Once I had finally found better words for the problem, the answer seemed obvious.

Memory.

My AI kept losing context between conversations, so I needed to give it a better memory.

Simple.

Except by this point, I had already built one.

Not the little box in an app where you tell it your job title and how you like your answers written. A proper memory system behind the agents I had been building.

Thousands of pieces of information. Searchable by meaning. Available after the original conversation had ended.

It was one of the more technically impressive things I had managed to create.

It also taught me that remembering something and understanding what it means are not the same thing.

Thirteen thousand memories

The system had started in ChromaDB, a database designed to help AI find information that is similar in meaning rather than only matching the exact words.

Later, I moved it into Postgres and pgvector so it could live alongside the rest of the system instead of becoming another disconnected island.

By the end of that work, 2,558 memory items had been broken into 12,307 smaller chunks. There were 13,318 searchable embeddings behind them.

That is a technical way of saying the AI had a library containing thousands of things I had previously told it, written or recorded.

I could ask a question without remembering the exact phrase used six weeks earlier, and the system could find material with a similar meaning.

That was a huge improvement.

Before, forgetting the wording often meant losing the information.

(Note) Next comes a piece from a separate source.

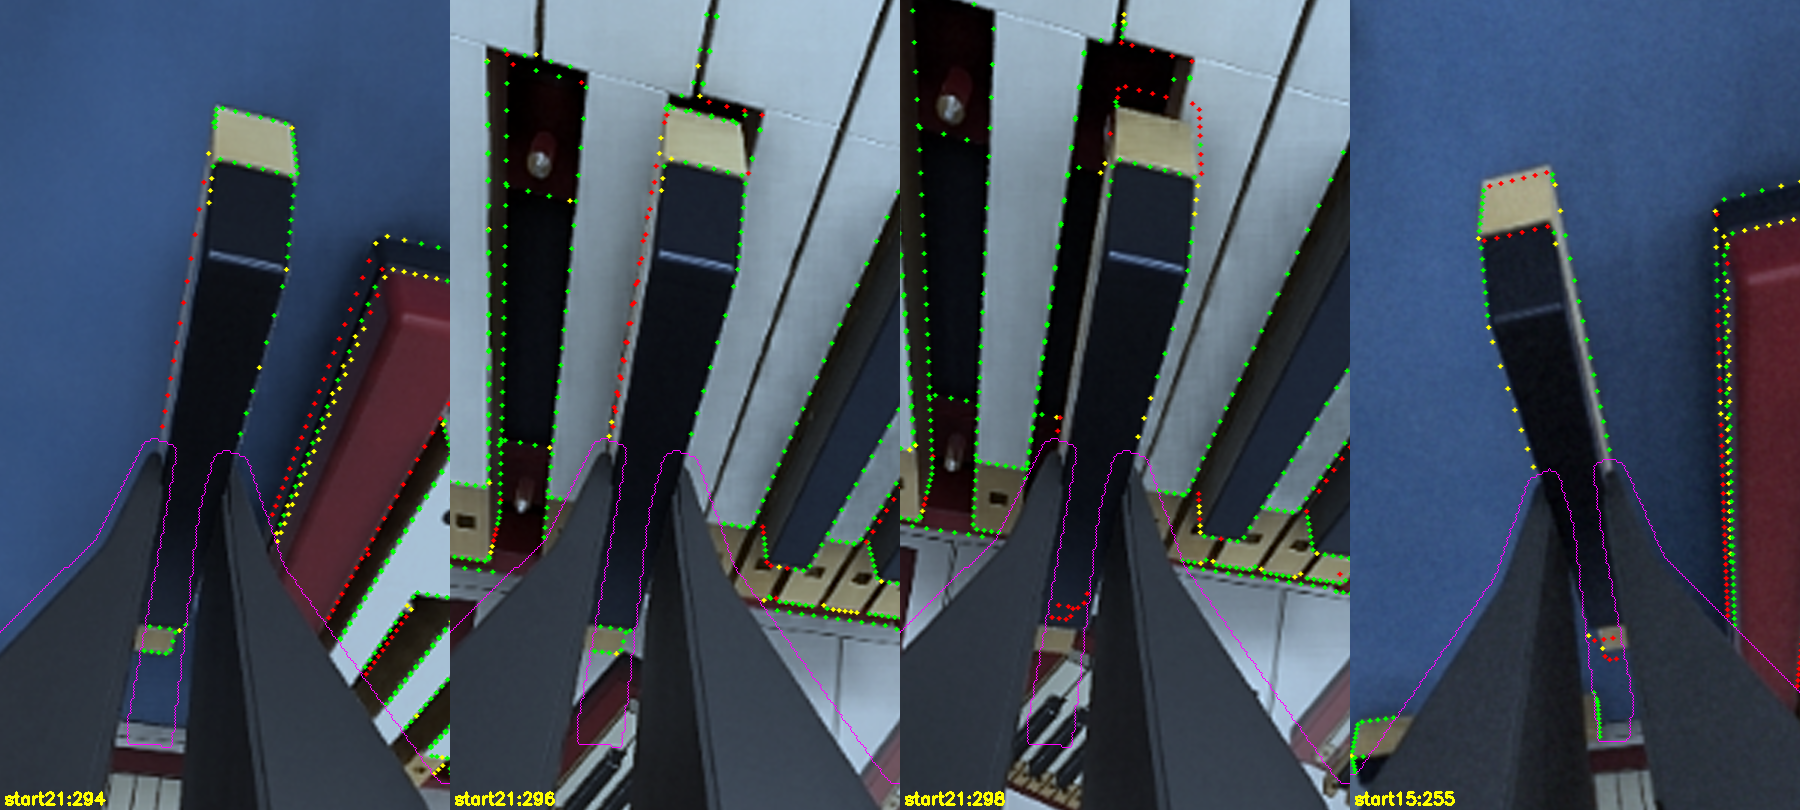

Now the information could come back.

I thought that was the problem solved.

The wrong thing came back beautifully

The difficulty was not whether the system could retrieve something relevant.

It could.

The difficulty was that relevant is not the same as current, true or important.

A rejected idea can look very similar to the decision that replaced it.

An early plan can contain almost the same language as the final version.

A confident answer from three months ago can be a perfect match for today's question and still be completely wrong because something changed yesterday.

The memory system did not naturally know the difference.

It could bring back the paragraph.

It could not always bring back its status.

Was this a fact or a suggestion? Had I agreed it? Had it been superseded? Was it still waiting for somebody else? Which later discovery had changed it?

The words were stored.

The life around the words was missing.

A library is not a case file

I had built something very good at finding books in a library.

What I actually needed was closer to a case file.

A case file does not only keep every document. It tells you which one is evidence, which one is an allegation, which decision is active, what changed, who decided it and what remains unresolved.

If a new fact arrives, it does not merely sit beside the old conclusion because the two contain similar words.

It can reopen the conclusion.

That was the part my memory system could not do by itself.

Embeddings could tell me that two pieces of text were related.

They could not tell me what that relationship meant.

The difference sounds small until you let an AI act on what it retrieves.

Then it becomes the difference between useful context and a very well-informed mistake.

More memory created a new problem

There was another uncomfortable lesson.

The better the memory became, the more convincing the answers could sound.

An AI with no context is obviously limited. You can see it guessing.

An AI that retrieves five detailed notes, an old plan and a previous decision looks informed. It can quote dates. It can use the right language. It can sound as though it knows the entire history.

But if it cannot distinguish the live decision from the dead branch, all that context can make the wrong answer more persuasive.

I had assumed more memory would mean less hallucination.

Sometimes it just produced better-supported confusion.

That was not a reason to abandon memory. The system genuinely needed it.

It was a reason to stop asking memory to do a job it was never designed to do.

What I actually needed

I still needed the library.

But I also needed the connections around it.

This came from that conversation. It created these three branches. This branch became a proposal. That proposal was rejected for this reason. A later fact changed the decision. This is the version that is active now.

Not just what was said.

What happened to it afterwards.

That is the difference between remembering information and preserving understanding.

The first gives an AI more material to answer from.

The second gives it a chance of knowing which answer still matters.

I had given my AI a memory.

It could remember thousands of things.

It still needed somewhere for the mess between them to live.